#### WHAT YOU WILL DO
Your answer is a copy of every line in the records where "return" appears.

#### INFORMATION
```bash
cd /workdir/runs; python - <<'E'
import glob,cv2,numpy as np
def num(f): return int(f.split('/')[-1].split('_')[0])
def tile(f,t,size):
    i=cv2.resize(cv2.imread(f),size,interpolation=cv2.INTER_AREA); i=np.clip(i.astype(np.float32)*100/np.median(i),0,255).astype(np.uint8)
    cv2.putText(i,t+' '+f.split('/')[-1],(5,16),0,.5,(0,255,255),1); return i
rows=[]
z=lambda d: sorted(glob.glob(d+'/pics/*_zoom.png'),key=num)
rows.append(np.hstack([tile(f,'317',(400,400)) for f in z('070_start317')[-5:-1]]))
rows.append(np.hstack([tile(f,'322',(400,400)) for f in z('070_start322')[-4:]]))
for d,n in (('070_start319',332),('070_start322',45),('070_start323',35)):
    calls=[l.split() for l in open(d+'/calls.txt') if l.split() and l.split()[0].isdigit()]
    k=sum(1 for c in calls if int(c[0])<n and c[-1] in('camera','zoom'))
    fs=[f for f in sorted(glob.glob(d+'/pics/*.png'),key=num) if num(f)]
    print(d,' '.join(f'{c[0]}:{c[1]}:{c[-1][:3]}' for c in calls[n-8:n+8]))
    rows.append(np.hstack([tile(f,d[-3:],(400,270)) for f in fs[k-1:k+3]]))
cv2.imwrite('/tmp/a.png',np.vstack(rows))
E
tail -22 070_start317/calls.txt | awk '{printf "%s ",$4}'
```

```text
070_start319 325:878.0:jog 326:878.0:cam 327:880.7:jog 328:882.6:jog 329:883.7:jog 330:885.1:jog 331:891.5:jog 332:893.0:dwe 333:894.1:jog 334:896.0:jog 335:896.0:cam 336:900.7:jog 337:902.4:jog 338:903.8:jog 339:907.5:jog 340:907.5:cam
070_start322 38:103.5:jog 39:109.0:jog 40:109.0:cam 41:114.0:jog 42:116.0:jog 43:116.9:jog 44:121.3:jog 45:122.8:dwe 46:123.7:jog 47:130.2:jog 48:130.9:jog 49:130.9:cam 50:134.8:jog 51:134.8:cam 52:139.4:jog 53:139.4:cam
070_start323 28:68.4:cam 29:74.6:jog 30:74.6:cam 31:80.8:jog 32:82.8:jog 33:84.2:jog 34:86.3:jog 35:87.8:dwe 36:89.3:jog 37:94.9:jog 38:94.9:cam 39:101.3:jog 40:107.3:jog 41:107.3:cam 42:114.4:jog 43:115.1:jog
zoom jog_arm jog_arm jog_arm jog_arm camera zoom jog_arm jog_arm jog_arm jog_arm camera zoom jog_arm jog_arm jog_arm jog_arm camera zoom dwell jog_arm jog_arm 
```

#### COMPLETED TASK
def num(f): return int(f.split('/')[-1].split('_')[0])
    cv2.putText(i,t+' '+f.split('/')[-1],(5,16),0,.5,(0,255,255),1); return i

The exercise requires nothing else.